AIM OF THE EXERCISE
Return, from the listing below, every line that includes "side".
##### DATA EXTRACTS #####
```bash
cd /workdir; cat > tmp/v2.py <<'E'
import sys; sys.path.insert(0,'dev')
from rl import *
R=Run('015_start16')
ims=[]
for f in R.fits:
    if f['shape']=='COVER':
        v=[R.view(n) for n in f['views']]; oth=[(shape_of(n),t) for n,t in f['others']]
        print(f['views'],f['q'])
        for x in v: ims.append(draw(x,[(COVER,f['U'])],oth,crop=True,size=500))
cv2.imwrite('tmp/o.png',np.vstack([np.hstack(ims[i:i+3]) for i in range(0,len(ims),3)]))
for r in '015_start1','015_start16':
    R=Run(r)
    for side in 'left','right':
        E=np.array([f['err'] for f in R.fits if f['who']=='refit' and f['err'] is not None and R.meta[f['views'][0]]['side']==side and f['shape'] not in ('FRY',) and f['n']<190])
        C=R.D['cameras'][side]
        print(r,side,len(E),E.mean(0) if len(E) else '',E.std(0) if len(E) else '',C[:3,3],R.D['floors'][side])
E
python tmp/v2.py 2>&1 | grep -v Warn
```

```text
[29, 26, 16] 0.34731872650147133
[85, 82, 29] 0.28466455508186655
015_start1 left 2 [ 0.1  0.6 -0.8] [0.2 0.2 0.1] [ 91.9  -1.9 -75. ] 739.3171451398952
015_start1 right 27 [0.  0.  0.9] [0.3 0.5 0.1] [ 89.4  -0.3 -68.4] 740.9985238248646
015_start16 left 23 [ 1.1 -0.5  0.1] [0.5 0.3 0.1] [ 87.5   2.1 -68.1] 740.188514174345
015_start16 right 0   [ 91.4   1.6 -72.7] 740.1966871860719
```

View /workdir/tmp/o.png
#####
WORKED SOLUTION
    for side in 'left','right':
        E=np.array([f['err'] for f in R.fits if f['who']=='refit' and f['err'] is not None and R.meta[f['views'][0]]['side']==side and f['shape'] not in ('FRY',) and f['n']<190])
        C=R.D['cameras'][side]
        print(r,side,len(E),E.mean(0) if len(E) else '',E.std(0) if len(E) else '',C[:3,3],R.D['floors'][side])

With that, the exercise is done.